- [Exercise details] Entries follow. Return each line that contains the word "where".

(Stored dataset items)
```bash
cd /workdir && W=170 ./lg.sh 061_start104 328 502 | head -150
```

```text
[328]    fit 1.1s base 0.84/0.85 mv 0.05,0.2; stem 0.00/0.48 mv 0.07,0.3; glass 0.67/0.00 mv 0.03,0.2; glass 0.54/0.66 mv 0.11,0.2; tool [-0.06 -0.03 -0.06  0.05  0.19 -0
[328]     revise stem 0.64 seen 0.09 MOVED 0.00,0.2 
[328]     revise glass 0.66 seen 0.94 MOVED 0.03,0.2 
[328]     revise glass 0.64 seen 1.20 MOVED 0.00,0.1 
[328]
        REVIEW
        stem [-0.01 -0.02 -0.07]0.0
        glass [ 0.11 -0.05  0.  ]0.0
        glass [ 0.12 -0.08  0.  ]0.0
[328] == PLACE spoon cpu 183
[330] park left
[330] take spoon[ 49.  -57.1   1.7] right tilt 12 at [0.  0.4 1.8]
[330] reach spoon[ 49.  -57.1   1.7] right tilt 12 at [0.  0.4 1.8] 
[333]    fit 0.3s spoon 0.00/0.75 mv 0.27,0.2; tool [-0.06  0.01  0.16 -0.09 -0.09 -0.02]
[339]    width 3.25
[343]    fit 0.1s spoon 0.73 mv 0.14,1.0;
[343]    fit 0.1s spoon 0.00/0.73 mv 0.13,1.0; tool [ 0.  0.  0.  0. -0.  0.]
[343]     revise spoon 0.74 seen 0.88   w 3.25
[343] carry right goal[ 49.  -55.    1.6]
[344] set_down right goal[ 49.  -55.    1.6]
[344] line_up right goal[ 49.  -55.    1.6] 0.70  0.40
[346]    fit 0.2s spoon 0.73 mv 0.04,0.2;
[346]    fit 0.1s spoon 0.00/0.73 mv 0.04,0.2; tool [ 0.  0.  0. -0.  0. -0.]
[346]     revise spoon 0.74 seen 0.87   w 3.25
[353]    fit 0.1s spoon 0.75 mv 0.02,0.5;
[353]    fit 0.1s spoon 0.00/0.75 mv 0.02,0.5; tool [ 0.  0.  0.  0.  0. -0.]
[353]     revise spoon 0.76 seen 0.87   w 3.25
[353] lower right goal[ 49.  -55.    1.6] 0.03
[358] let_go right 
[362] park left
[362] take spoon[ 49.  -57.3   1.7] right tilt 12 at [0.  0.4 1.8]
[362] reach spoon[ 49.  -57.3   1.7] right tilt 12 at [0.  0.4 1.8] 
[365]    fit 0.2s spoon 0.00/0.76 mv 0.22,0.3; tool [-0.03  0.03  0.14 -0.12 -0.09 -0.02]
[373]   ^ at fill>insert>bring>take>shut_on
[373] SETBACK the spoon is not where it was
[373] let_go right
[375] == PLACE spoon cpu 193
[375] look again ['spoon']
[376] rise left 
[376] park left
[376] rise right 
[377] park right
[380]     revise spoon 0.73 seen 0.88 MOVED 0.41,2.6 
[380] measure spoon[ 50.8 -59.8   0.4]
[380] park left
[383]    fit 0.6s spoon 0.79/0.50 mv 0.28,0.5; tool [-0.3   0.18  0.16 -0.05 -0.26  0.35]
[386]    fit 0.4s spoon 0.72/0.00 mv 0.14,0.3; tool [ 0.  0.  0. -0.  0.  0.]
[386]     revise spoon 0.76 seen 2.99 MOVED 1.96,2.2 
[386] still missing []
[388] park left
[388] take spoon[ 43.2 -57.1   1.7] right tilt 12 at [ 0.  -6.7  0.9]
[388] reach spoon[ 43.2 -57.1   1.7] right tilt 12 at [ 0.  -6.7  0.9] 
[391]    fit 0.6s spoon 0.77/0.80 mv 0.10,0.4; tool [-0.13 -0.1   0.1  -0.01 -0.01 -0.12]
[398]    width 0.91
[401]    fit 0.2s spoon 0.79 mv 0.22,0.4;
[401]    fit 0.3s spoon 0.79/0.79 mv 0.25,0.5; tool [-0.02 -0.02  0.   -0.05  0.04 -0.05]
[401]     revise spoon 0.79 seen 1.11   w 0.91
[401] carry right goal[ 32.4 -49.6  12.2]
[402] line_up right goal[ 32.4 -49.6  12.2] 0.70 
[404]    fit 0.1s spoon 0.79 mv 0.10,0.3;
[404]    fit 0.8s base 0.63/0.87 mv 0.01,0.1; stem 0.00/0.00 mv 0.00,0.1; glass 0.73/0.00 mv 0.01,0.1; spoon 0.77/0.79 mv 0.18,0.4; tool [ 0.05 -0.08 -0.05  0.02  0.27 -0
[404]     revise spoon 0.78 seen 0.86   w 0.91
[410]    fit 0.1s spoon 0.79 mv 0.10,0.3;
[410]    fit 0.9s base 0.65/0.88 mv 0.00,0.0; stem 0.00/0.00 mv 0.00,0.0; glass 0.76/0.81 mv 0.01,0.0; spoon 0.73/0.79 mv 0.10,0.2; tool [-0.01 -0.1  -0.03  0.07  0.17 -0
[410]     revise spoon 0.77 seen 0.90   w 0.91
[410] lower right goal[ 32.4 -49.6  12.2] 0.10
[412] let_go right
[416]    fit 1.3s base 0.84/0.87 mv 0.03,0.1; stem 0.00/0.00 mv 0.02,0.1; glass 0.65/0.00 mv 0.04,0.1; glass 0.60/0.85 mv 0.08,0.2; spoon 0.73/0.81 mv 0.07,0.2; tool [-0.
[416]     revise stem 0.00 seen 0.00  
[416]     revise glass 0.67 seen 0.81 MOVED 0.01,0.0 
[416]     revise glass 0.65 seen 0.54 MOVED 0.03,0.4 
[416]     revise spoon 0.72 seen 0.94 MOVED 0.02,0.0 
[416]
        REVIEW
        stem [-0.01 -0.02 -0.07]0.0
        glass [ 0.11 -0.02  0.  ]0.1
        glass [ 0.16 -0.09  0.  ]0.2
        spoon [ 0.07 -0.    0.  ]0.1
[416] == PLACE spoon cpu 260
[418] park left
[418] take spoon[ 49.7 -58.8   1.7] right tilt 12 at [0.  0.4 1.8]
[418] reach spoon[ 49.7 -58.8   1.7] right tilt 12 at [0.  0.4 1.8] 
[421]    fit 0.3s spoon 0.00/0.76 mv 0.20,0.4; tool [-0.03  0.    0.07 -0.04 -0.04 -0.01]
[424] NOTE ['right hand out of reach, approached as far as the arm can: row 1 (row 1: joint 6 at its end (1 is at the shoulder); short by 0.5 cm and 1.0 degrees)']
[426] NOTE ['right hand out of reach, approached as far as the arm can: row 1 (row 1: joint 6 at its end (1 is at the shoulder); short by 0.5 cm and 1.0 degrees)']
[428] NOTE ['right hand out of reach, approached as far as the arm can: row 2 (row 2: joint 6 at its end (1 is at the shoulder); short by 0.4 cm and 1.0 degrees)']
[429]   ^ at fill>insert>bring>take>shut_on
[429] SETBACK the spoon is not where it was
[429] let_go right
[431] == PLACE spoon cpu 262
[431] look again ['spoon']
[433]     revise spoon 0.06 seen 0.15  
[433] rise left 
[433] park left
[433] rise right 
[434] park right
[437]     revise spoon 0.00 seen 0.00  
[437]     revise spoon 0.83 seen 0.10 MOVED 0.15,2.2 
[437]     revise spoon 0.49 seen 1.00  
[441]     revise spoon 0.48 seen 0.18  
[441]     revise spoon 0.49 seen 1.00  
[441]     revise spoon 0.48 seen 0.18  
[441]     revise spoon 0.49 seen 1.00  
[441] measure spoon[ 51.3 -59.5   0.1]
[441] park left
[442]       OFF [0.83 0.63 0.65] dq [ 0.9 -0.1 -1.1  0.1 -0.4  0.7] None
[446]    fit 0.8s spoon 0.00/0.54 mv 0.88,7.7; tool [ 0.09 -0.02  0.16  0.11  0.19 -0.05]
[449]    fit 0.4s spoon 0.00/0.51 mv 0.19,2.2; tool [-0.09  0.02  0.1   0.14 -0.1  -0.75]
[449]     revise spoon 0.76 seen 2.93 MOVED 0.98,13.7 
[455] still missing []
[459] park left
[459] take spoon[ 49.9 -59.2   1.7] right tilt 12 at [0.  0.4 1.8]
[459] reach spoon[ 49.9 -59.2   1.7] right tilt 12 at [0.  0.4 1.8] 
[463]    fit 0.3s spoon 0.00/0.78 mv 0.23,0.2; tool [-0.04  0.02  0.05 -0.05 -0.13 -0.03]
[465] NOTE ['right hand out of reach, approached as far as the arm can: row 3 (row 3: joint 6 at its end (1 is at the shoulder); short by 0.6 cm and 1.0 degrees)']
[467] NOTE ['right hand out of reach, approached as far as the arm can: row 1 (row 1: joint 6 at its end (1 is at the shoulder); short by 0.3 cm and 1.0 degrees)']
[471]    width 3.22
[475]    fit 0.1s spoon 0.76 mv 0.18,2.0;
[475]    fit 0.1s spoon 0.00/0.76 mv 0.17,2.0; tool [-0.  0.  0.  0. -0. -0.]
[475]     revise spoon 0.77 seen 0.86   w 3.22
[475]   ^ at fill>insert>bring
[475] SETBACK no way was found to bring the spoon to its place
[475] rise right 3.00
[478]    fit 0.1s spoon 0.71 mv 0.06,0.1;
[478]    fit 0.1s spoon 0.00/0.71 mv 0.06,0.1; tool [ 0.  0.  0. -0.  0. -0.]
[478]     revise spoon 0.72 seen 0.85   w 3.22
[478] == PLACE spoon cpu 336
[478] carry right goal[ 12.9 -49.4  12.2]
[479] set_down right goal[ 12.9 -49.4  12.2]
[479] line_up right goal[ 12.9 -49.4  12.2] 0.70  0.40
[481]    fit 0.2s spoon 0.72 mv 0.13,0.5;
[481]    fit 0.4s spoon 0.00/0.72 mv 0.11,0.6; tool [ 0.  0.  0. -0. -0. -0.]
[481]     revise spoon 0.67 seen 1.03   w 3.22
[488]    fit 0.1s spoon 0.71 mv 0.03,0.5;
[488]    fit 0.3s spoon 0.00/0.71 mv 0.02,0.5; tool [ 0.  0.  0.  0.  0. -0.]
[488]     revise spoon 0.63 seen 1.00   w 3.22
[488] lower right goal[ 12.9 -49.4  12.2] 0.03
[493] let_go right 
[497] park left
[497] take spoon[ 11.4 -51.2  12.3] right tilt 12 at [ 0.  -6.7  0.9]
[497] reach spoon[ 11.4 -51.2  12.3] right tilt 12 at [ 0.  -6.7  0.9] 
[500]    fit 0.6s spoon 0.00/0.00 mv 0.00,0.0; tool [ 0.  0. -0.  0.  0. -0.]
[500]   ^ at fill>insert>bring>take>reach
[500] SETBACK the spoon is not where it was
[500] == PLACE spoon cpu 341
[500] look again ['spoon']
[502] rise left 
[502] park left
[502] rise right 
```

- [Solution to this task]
[373] SETBACK the spoon is not where it was
[429] SETBACK the spoon is not where it was
[500] SETBACK the spoon is not where it was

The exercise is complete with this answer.